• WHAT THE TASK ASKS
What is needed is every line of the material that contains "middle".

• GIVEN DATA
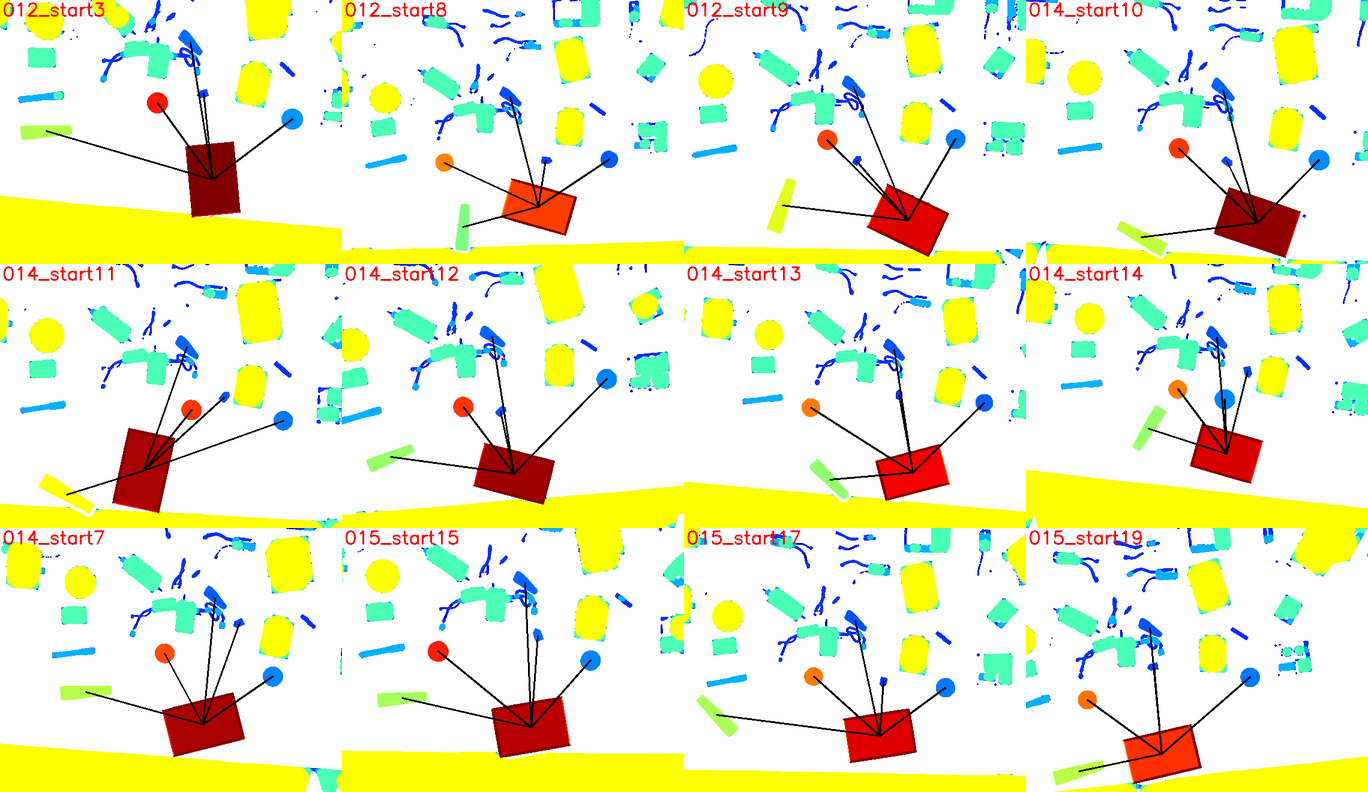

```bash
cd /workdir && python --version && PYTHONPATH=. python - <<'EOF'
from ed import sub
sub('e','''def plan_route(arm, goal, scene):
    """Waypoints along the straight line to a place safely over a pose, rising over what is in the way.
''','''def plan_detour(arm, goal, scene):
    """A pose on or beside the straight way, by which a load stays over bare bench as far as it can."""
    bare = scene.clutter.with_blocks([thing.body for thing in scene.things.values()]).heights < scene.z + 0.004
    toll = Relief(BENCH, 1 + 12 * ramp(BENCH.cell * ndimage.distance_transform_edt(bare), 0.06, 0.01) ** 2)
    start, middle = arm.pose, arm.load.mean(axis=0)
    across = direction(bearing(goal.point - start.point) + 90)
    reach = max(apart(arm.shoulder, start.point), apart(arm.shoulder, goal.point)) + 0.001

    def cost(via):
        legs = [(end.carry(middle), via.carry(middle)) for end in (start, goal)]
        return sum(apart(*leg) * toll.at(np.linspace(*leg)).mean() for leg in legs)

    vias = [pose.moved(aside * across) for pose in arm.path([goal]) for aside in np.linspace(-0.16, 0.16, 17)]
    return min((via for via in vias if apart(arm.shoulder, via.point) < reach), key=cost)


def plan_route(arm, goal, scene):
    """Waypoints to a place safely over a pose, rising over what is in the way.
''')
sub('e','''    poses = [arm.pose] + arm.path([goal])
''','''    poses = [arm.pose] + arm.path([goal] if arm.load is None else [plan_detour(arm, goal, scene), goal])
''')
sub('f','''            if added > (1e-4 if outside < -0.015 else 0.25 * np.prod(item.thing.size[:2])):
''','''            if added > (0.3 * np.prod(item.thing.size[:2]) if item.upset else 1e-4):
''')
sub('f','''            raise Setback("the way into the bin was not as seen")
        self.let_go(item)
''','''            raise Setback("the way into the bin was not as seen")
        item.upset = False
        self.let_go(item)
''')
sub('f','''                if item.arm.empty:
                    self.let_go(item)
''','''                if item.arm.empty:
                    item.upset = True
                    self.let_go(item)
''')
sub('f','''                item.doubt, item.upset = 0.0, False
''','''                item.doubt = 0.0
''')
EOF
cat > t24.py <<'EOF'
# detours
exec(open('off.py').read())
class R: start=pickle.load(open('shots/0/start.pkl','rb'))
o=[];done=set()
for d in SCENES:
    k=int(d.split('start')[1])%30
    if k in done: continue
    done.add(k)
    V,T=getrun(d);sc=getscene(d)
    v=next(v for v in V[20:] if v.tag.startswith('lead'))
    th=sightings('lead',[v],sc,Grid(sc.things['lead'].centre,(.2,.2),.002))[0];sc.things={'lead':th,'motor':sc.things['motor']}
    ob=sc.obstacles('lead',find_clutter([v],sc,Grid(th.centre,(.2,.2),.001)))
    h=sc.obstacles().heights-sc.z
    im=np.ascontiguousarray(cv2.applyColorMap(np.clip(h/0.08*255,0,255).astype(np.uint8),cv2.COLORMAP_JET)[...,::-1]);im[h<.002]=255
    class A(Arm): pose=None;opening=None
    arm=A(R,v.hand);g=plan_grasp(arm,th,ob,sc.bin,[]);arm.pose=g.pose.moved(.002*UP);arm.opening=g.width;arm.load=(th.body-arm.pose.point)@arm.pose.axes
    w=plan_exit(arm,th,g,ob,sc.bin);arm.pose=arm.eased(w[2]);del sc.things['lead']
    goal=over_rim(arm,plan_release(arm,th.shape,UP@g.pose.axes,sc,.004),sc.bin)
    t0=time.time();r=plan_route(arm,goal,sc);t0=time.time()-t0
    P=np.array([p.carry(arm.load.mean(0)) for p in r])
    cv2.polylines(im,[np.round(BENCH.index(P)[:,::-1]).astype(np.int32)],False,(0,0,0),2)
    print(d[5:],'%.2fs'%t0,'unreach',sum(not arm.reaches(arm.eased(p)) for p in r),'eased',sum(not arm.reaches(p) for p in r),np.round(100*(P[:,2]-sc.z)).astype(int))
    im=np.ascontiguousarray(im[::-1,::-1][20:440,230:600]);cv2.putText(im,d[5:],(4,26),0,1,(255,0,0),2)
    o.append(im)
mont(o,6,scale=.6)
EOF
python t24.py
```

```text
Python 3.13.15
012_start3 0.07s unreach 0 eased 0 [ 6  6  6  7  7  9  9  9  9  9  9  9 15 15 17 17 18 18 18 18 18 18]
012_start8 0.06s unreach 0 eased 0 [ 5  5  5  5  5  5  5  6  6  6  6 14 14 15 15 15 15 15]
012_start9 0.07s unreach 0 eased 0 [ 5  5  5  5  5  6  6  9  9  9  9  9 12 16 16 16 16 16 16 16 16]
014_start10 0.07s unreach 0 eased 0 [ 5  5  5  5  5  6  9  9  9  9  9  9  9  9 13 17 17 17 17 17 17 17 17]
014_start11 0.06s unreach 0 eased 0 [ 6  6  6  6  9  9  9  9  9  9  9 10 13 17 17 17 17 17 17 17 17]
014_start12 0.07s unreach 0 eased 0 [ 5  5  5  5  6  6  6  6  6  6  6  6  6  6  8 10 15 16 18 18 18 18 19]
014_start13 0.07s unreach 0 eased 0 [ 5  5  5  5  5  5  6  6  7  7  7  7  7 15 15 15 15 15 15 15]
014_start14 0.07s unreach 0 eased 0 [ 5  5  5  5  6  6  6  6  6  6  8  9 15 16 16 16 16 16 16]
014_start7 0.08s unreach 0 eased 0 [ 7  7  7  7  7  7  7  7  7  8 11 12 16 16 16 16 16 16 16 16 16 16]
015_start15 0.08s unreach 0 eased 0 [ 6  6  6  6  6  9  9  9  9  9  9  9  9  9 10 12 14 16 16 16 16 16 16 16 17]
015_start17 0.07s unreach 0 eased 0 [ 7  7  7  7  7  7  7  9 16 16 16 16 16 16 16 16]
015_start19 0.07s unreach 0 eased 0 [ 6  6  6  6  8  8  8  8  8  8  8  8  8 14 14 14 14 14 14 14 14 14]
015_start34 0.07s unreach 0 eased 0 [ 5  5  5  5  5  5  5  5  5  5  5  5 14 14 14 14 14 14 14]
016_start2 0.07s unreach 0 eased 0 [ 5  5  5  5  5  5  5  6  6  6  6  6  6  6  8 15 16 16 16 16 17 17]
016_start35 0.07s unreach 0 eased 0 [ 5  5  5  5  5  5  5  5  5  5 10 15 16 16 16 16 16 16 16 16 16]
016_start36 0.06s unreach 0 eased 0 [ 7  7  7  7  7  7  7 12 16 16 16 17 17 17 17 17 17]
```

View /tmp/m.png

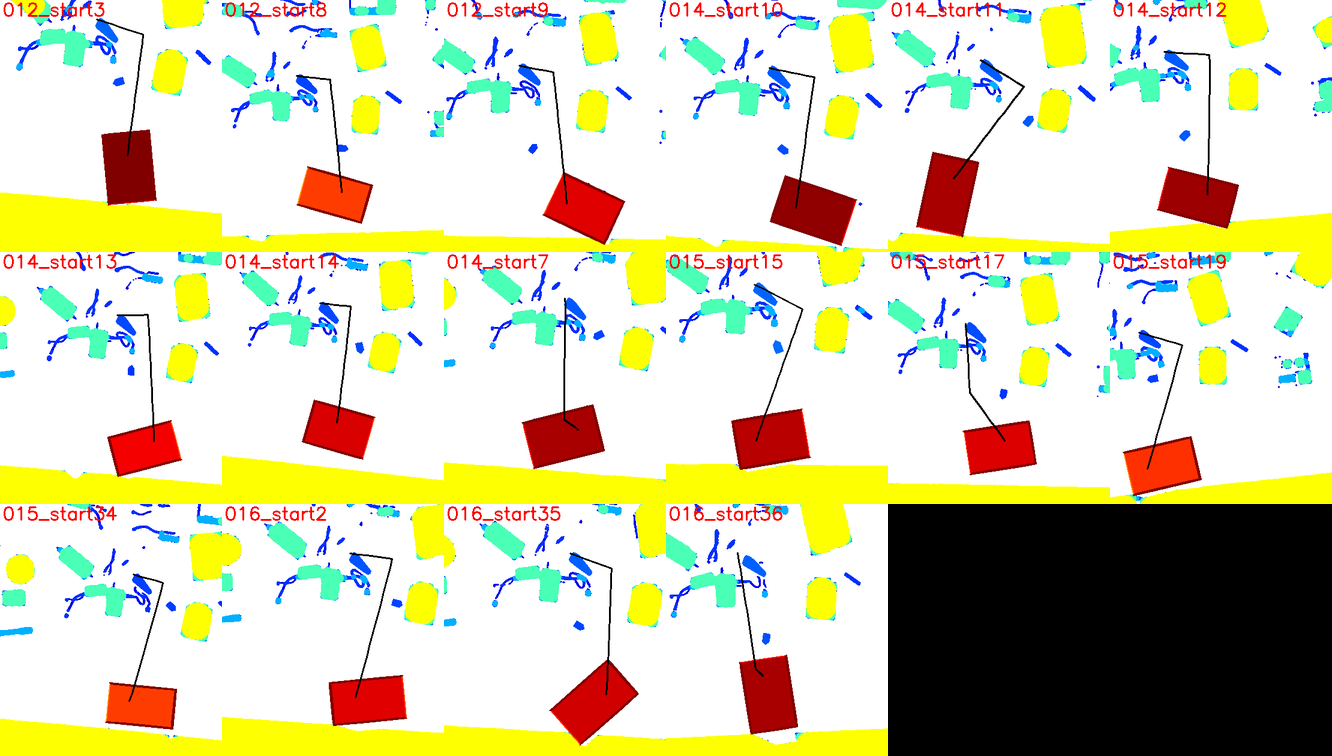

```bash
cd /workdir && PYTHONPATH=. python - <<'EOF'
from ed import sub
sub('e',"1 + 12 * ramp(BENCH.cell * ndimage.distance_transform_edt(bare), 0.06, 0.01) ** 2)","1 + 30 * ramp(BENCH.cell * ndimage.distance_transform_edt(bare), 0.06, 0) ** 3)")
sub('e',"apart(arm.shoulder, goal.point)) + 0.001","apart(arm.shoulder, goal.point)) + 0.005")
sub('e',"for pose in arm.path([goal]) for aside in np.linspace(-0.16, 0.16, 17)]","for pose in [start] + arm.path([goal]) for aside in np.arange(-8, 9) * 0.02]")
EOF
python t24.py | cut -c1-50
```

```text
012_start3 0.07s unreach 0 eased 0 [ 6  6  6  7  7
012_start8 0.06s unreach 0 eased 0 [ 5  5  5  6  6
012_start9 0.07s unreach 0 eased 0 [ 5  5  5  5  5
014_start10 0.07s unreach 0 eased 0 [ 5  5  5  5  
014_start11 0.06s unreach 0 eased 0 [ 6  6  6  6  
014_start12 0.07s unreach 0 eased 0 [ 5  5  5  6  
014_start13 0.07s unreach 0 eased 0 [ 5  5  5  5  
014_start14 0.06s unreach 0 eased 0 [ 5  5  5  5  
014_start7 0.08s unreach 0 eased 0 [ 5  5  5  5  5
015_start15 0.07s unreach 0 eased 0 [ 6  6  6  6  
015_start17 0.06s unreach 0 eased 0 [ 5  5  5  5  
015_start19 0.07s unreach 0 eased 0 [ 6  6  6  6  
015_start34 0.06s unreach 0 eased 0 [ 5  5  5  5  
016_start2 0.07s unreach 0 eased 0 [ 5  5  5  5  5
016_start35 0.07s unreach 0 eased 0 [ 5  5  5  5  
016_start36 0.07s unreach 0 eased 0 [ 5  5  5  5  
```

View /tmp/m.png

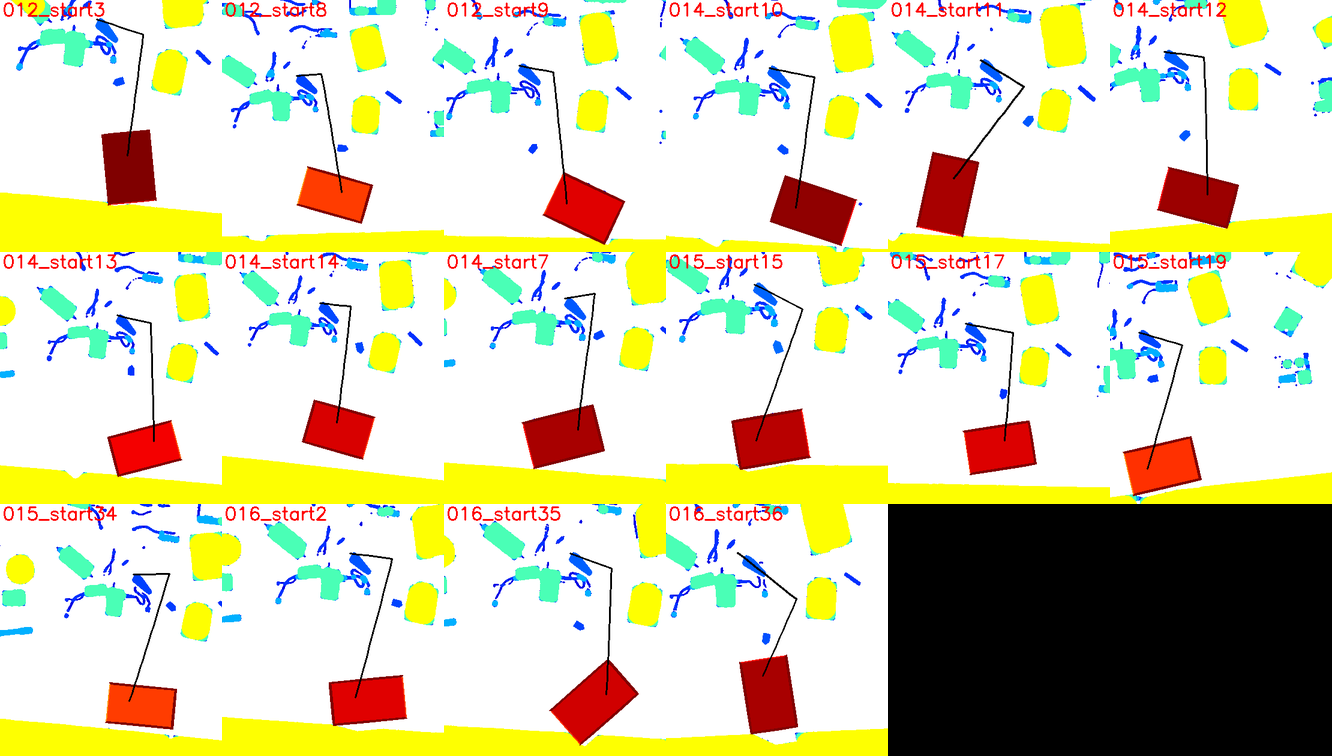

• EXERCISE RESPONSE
    start, middle = arm.pose, arm.load.mean(axis=0)
        legs = [(end.carry(middle), via.carry(middle)) for end in (start, goal)]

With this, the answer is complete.